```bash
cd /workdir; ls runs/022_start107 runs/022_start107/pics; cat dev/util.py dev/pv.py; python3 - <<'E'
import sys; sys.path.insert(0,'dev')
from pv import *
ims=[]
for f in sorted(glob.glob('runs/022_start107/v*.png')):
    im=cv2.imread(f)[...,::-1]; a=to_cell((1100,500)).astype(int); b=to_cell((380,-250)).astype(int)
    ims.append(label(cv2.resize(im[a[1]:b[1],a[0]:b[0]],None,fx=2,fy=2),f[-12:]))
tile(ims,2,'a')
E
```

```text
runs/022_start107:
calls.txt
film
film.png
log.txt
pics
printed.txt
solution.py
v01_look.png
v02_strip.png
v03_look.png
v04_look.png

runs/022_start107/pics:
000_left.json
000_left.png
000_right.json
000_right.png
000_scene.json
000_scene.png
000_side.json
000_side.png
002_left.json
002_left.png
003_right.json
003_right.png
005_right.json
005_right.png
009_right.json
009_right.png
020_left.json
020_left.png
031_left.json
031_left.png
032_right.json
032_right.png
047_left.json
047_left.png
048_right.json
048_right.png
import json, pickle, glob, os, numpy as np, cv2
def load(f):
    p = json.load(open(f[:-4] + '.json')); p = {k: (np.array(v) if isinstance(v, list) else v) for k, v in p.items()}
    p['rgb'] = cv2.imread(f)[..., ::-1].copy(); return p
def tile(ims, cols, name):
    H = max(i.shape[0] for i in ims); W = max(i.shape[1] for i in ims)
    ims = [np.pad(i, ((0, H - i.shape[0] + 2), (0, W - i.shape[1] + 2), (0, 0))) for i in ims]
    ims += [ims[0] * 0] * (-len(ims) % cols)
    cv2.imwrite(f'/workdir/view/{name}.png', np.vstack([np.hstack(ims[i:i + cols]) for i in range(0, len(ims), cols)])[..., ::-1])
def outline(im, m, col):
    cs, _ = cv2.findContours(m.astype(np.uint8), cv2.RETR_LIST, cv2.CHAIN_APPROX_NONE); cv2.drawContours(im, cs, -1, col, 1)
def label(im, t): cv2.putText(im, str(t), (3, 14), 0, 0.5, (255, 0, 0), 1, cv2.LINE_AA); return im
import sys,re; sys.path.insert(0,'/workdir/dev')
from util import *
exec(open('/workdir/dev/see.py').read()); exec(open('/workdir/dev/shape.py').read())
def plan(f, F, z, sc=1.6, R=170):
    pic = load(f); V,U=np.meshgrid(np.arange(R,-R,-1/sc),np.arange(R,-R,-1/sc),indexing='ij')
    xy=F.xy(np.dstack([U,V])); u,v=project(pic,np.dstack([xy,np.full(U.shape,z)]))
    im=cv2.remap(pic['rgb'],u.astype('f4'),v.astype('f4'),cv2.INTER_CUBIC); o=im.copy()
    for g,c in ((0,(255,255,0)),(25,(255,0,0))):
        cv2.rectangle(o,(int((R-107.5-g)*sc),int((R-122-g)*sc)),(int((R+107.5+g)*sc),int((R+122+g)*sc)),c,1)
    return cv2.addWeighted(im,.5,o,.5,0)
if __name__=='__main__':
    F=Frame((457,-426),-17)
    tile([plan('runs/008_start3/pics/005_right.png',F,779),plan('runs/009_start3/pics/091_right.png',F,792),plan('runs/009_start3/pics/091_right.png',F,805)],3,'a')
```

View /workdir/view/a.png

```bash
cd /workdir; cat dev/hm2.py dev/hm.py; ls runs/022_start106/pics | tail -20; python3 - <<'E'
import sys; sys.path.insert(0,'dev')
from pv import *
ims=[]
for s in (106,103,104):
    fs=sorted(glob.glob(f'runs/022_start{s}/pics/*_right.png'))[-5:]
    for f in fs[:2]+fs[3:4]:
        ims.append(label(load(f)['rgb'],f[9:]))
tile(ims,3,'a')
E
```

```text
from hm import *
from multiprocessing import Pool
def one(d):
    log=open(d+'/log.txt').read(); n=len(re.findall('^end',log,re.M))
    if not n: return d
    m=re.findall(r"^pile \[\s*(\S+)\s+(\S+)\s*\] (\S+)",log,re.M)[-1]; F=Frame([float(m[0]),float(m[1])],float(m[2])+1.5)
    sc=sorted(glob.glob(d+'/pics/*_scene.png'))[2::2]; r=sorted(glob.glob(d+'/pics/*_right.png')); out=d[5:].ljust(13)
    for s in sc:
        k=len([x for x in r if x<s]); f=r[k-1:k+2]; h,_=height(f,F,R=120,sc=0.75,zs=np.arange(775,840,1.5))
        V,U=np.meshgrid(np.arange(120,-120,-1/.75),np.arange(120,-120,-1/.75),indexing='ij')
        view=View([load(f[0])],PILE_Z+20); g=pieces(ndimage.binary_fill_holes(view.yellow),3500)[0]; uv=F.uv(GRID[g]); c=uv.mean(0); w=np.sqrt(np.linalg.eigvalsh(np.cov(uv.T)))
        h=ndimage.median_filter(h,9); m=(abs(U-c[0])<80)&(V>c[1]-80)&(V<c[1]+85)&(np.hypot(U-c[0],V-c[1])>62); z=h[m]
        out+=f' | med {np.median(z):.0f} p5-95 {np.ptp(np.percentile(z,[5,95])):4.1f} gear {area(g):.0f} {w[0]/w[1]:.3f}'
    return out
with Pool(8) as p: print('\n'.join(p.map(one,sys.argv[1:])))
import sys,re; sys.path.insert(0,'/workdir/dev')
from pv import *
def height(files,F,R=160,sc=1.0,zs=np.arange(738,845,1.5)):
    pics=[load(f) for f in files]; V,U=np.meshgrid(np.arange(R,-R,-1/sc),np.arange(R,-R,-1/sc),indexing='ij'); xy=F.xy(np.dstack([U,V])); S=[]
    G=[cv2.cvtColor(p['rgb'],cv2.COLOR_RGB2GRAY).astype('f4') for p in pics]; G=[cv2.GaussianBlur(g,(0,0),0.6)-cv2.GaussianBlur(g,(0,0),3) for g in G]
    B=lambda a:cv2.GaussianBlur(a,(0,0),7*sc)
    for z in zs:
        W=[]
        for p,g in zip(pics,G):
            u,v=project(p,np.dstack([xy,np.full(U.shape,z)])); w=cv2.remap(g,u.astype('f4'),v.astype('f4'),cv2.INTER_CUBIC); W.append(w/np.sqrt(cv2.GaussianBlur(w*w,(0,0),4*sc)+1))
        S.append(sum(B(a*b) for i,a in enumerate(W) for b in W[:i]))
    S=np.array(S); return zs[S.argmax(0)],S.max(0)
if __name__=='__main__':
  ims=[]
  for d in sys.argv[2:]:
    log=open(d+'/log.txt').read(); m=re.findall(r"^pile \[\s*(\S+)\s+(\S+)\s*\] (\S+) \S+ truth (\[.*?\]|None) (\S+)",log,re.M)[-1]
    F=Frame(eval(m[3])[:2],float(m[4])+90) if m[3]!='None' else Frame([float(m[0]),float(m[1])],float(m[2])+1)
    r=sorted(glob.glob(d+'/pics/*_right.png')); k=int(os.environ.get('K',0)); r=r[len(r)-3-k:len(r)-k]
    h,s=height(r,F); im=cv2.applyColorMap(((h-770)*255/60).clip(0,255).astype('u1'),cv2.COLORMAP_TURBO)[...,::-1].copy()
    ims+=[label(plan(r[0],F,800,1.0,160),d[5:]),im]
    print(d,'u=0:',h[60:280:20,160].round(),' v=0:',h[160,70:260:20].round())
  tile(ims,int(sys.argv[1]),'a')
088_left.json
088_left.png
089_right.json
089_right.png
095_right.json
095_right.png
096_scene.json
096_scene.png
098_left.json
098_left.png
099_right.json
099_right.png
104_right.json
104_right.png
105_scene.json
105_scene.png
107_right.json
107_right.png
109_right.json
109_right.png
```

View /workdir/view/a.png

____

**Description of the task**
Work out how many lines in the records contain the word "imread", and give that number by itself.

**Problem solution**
2